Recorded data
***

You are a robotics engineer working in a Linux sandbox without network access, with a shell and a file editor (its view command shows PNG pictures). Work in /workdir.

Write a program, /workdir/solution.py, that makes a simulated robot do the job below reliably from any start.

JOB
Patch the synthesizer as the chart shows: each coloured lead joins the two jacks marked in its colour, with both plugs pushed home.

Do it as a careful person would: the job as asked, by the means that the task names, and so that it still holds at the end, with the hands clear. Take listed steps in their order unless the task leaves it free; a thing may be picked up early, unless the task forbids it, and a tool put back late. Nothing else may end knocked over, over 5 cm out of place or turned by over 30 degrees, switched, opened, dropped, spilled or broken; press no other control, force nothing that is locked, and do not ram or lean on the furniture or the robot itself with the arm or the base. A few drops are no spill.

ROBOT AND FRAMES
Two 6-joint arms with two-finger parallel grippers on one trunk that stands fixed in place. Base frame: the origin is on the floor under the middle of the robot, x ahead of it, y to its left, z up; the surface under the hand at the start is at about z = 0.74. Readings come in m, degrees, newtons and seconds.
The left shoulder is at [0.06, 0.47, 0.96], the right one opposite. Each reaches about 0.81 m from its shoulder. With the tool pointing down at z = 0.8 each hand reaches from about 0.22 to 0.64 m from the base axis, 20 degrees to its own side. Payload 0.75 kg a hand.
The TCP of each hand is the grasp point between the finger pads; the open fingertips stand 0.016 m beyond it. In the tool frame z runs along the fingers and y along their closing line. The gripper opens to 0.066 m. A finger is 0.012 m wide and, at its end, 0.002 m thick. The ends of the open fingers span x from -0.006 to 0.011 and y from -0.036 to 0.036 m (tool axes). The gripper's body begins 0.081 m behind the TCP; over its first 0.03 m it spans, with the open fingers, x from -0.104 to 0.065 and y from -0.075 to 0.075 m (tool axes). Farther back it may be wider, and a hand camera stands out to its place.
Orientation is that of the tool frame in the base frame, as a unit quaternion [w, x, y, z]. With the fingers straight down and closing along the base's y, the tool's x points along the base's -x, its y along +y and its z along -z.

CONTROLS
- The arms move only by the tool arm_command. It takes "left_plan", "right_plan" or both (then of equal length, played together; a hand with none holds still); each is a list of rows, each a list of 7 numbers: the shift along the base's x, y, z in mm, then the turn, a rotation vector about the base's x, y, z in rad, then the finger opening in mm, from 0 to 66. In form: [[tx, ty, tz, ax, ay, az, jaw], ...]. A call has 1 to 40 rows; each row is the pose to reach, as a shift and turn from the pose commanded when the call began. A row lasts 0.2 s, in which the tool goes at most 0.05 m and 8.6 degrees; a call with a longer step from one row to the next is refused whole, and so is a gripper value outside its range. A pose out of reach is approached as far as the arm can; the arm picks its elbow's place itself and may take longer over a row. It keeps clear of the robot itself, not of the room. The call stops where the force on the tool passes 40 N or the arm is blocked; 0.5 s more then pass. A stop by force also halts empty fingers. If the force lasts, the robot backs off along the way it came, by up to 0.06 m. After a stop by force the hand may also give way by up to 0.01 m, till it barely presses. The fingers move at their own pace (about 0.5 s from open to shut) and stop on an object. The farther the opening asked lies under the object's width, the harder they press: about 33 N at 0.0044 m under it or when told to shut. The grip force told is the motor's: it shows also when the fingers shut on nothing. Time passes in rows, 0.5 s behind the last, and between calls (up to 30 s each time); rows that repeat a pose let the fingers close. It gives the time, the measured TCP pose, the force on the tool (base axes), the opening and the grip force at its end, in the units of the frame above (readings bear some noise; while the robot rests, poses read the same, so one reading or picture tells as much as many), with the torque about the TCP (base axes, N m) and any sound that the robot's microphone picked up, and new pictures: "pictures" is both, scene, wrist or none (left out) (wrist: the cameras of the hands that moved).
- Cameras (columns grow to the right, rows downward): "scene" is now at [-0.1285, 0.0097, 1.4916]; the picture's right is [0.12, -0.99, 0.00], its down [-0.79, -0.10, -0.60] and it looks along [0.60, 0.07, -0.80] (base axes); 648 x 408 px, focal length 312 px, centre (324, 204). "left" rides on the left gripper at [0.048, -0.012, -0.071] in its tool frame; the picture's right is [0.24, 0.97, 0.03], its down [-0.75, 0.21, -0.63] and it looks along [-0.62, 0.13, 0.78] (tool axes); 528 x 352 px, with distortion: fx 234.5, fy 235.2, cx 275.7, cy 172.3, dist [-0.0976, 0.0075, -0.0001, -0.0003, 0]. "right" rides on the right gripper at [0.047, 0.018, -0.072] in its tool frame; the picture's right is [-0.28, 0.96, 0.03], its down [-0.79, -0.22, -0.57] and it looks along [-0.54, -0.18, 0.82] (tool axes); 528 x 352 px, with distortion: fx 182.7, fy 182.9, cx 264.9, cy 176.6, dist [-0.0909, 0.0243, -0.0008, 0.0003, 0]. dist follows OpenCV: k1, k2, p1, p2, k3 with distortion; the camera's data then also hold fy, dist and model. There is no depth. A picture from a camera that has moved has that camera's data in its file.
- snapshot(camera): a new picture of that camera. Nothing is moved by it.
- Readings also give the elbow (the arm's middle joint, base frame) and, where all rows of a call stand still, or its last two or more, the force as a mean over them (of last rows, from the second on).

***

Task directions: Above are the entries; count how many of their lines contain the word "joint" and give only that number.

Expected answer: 2